Hair straightening products may release formaldehyde, OSHA warns

Hair salon owners and workers should be aware of potential formaldehyde exposure from certain hair smoothing products, according to an OSHA hazard alert issued April 11.

The alert summarizes OSHA's investigations into the products, health hazards of formaldehyde and protective measures. OSHA recommended that salon owners avoid using products containing formaldehyde and related chemicals. Owners who decide to use such products must follow OSHA's formaldehyde standard, which requires air monitoring, ventilation, worker training and protective equipment.

Final rule clarifies tip credit, comp time, fluctuating workweek

The Department of Labor (DOL) has issued final regulations updating the Fair Labor Standards Act. The final rule clarifies several confusing provisions of the law including tip credit, compensatory time for public employees, and fluctuating workweeks

NIOSH releases bulletin on asbestos

A Current Intelligence Bulletin on asbestos research provides a strategic framework for addressing unanswered questions about occupational exposure and toxicity of asbestos fibers and other elongated material particles. If inhaled, asbestos fibers can cause lung cancer and other serious diseases, according to NIOSH.

Study: preventing falls on slippery surfaces

While most safety advice suggests people should walk slowly and shuffle to prevent falling on slippery surfaces, new research  suggests that may not be the best advice after all.
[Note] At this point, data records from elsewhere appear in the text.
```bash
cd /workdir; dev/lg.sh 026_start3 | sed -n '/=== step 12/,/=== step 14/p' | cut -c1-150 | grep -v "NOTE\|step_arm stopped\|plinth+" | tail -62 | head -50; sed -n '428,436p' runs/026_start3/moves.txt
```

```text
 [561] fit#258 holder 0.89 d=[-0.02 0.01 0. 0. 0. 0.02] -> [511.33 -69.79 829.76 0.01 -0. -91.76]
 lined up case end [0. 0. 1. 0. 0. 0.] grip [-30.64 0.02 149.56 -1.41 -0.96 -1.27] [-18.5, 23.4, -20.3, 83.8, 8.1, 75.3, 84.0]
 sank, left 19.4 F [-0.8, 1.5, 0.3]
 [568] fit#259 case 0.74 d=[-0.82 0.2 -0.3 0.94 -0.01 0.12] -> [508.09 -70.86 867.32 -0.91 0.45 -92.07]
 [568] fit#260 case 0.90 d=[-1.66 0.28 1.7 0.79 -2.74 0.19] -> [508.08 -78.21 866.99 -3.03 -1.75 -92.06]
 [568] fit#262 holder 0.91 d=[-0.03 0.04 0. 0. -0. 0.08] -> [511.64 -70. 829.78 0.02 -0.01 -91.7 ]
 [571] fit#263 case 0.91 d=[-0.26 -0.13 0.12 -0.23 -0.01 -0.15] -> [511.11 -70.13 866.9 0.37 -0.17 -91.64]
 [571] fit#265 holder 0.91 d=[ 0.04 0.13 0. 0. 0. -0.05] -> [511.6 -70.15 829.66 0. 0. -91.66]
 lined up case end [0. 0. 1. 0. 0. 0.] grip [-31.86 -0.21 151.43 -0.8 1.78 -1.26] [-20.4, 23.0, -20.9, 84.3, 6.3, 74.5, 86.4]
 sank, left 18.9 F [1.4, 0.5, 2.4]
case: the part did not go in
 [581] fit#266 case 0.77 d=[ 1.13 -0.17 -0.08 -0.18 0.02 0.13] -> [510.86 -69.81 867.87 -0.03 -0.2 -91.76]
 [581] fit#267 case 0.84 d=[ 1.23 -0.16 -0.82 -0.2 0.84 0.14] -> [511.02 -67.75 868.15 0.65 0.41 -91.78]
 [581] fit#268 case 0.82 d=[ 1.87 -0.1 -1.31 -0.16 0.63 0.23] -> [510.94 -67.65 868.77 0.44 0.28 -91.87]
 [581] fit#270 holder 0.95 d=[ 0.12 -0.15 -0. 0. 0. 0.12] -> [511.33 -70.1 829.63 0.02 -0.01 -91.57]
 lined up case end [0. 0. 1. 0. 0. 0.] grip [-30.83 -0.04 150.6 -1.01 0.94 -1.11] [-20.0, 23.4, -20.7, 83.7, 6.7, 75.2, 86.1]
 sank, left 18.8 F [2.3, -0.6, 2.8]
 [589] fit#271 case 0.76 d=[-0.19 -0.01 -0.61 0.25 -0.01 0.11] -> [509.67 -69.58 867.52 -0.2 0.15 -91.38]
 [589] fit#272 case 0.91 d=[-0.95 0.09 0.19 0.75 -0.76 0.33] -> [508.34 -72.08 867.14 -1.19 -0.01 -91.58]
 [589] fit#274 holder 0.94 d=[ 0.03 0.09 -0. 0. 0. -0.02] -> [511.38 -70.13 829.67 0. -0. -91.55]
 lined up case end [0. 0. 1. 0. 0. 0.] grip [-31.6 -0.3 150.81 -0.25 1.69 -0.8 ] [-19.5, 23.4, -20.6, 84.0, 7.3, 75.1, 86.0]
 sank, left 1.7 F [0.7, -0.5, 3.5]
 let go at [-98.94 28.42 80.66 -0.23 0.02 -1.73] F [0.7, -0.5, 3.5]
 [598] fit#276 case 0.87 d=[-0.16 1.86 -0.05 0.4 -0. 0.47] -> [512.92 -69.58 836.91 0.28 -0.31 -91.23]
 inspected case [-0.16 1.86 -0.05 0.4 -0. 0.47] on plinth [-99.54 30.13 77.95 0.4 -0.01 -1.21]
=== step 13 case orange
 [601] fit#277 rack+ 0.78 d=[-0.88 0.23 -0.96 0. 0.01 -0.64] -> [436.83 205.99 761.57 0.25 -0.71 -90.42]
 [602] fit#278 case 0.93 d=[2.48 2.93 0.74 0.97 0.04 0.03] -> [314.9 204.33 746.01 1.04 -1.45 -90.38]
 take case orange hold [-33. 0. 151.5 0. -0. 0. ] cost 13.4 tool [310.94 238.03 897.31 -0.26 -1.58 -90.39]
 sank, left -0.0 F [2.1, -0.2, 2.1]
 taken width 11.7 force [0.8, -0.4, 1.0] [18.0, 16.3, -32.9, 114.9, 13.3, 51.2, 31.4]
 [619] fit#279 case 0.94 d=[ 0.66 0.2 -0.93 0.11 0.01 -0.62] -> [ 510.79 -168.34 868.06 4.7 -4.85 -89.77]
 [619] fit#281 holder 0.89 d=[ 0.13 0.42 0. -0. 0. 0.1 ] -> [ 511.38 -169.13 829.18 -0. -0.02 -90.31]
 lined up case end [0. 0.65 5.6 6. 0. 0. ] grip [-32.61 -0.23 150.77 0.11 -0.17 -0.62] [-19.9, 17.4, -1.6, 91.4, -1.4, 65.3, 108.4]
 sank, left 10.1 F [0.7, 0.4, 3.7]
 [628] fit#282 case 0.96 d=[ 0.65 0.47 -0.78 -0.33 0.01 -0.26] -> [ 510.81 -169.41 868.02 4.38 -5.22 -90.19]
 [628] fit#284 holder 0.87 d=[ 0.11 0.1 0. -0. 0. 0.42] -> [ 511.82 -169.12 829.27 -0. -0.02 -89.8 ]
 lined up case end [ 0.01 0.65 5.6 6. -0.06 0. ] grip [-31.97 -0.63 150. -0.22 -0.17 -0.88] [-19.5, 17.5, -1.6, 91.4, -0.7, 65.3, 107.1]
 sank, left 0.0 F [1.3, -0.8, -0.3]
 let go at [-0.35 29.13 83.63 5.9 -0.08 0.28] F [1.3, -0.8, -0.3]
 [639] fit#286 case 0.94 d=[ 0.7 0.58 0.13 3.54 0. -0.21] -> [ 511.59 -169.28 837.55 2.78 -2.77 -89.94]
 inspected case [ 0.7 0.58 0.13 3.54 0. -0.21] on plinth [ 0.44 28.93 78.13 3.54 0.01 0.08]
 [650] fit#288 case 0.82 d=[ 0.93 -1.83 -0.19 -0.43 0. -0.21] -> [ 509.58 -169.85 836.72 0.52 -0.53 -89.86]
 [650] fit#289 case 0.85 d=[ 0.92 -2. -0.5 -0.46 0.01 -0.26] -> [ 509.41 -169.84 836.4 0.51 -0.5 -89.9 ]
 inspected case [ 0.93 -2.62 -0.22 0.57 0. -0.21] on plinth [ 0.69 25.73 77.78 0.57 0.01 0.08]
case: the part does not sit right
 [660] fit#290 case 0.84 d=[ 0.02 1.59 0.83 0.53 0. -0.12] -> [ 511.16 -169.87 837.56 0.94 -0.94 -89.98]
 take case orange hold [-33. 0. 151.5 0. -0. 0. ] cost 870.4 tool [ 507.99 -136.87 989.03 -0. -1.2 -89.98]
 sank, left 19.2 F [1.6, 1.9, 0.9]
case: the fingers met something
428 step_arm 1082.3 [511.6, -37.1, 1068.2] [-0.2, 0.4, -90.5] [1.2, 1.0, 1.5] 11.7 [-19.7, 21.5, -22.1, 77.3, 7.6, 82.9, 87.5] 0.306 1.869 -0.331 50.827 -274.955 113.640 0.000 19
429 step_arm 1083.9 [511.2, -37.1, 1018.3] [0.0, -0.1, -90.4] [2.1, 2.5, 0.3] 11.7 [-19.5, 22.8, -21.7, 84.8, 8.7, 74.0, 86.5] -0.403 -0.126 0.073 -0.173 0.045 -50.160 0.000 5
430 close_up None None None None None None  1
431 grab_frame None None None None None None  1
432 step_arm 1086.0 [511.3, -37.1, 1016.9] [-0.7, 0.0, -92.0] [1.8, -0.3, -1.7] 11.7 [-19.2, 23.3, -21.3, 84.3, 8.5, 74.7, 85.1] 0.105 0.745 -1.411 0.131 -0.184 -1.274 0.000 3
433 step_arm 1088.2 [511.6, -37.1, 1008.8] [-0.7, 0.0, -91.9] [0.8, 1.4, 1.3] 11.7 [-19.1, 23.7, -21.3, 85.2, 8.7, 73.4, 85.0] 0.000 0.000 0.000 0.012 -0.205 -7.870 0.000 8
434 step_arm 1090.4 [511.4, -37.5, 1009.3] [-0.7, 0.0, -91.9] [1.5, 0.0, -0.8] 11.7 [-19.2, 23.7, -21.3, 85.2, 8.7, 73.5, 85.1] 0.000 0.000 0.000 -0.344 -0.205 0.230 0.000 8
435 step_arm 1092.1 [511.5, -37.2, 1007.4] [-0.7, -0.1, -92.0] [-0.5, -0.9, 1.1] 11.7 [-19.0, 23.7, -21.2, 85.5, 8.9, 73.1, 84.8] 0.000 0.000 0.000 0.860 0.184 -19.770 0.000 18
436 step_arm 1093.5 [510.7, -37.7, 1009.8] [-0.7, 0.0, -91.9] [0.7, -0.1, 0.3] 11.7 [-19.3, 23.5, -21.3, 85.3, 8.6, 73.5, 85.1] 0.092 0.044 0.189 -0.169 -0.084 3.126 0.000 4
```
Researchers used guinea fowl, birds that react to slips and falls much like humans do, to study the walking mechanics that contributed to a fall. They found that birds moving quickly in a forward stance across slippery surfaces were less likely to fall than those moving slowly or shuffling. The study, published in the Journal of Experimental Biology, could shed light on better limb-control strategies that could be used by people to prevent falls.

SSA resumes no match letters

The Social Security Administration (SSA) has resumed sending employers no-match letters, but with little guidance for employers
. Employers should not ignore the letters. When the no-match letters come in, note the date they arrived and have an action plan on how to respond.